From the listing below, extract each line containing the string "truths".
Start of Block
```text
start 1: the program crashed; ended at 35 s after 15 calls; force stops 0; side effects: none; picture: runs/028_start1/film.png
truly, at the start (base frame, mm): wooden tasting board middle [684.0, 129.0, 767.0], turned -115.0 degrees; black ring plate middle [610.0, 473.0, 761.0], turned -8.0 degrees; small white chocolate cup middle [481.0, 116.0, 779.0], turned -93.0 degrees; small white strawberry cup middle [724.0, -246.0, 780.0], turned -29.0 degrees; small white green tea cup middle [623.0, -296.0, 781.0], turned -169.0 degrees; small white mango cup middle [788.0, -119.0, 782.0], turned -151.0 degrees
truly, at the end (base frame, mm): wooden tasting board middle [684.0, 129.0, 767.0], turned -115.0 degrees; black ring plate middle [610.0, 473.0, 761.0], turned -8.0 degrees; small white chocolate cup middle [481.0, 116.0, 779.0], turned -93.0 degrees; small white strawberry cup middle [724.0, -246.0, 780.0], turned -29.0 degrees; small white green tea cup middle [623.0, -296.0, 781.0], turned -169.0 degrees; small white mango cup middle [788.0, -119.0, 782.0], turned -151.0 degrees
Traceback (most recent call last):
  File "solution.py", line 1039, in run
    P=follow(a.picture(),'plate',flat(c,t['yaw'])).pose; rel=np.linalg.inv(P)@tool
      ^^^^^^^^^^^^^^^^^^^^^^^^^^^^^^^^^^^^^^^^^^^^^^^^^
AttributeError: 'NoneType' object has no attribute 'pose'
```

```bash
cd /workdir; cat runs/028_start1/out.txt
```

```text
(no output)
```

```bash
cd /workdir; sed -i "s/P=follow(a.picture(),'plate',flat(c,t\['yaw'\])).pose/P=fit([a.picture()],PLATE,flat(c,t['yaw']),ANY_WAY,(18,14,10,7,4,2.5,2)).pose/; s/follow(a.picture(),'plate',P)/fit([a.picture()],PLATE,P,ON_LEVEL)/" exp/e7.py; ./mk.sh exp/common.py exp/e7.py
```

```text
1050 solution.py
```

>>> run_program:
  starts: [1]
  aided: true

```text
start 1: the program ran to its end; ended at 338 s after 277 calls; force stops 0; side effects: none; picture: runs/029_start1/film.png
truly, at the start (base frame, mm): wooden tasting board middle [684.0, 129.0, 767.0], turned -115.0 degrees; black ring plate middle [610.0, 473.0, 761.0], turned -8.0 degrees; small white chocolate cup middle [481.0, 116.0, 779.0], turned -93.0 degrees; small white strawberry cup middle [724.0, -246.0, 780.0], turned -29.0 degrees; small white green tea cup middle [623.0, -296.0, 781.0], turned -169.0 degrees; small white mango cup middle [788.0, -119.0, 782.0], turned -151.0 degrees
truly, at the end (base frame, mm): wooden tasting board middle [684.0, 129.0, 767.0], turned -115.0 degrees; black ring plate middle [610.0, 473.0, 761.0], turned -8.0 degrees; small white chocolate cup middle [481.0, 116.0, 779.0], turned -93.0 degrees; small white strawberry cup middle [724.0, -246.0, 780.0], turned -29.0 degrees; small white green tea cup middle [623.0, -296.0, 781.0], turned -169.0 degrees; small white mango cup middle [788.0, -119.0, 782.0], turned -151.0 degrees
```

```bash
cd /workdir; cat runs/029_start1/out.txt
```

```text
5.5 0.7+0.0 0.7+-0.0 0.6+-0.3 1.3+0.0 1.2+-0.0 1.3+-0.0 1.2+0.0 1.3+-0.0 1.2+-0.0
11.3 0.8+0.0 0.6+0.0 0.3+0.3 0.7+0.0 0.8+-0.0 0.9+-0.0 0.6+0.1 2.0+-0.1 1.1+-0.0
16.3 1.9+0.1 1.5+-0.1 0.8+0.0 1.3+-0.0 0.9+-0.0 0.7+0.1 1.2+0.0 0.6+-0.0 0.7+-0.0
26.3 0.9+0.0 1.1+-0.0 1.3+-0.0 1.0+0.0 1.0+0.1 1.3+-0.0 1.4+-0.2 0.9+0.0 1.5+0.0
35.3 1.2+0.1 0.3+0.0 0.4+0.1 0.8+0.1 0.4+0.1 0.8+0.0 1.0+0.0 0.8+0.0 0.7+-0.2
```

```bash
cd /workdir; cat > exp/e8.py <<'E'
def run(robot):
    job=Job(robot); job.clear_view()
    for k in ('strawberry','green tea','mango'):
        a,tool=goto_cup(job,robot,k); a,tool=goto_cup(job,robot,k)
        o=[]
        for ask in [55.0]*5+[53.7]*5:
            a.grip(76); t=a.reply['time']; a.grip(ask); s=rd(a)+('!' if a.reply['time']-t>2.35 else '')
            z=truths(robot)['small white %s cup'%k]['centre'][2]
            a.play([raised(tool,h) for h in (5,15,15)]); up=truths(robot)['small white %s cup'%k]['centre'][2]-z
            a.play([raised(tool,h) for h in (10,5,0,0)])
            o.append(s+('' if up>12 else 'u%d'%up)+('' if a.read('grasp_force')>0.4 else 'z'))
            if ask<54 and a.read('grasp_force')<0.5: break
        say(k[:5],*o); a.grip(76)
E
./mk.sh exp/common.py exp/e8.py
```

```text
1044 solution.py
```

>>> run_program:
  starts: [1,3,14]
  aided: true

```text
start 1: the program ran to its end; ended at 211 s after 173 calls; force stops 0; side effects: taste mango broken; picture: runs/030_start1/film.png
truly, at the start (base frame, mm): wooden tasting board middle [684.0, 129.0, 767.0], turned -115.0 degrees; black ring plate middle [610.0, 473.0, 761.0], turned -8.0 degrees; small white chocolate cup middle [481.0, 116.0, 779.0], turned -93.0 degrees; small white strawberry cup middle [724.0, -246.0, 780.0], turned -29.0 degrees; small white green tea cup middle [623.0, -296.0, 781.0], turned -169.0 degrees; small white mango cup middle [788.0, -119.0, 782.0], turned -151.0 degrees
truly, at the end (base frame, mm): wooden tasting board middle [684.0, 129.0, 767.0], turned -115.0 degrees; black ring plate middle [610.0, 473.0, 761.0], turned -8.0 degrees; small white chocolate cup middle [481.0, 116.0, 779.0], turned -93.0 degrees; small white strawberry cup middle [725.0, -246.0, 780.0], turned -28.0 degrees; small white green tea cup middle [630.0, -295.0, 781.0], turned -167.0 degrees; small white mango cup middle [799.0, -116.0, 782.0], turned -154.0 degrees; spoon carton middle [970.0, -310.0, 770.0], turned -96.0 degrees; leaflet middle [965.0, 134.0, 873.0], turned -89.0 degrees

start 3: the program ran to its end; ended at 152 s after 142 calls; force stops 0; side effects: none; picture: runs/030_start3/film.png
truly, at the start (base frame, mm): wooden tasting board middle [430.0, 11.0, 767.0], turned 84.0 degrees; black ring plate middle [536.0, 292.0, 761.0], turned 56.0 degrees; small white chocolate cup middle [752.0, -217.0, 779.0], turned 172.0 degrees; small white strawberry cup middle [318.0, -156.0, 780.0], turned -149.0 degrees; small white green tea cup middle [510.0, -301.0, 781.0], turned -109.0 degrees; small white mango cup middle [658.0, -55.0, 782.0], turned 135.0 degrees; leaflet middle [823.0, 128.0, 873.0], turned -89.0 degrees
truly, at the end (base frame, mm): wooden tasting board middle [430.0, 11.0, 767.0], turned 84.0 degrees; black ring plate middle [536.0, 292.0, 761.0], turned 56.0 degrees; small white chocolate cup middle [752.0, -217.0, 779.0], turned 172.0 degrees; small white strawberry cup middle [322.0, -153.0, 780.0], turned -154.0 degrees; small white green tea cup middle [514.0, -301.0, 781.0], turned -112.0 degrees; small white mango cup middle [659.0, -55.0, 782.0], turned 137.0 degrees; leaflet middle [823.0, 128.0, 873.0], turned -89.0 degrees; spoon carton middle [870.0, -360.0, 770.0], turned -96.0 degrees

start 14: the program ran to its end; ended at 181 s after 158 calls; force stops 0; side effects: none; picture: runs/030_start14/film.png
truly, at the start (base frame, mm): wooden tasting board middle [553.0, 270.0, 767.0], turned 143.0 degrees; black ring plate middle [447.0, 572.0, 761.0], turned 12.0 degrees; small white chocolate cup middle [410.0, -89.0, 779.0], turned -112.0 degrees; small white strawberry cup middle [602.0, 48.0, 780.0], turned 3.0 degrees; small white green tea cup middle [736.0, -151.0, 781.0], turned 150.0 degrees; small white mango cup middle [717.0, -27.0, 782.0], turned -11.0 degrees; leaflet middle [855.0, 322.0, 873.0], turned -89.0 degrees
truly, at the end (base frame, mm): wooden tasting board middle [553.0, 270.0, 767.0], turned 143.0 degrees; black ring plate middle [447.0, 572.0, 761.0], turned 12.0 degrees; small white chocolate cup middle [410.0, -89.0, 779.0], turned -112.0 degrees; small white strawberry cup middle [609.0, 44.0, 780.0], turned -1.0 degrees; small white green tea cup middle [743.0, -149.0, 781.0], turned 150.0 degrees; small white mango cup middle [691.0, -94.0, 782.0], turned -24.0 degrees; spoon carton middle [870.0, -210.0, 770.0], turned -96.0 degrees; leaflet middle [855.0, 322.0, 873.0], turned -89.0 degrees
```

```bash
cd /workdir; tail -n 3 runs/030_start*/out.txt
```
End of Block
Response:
            z=truths(robot)['small white %s cup'%k]['centre'][2]
            a.play([raised(tool,h) for h in (5,15,15)]); up=truths(robot)['small white %s cup'%k]['centre'][2]-z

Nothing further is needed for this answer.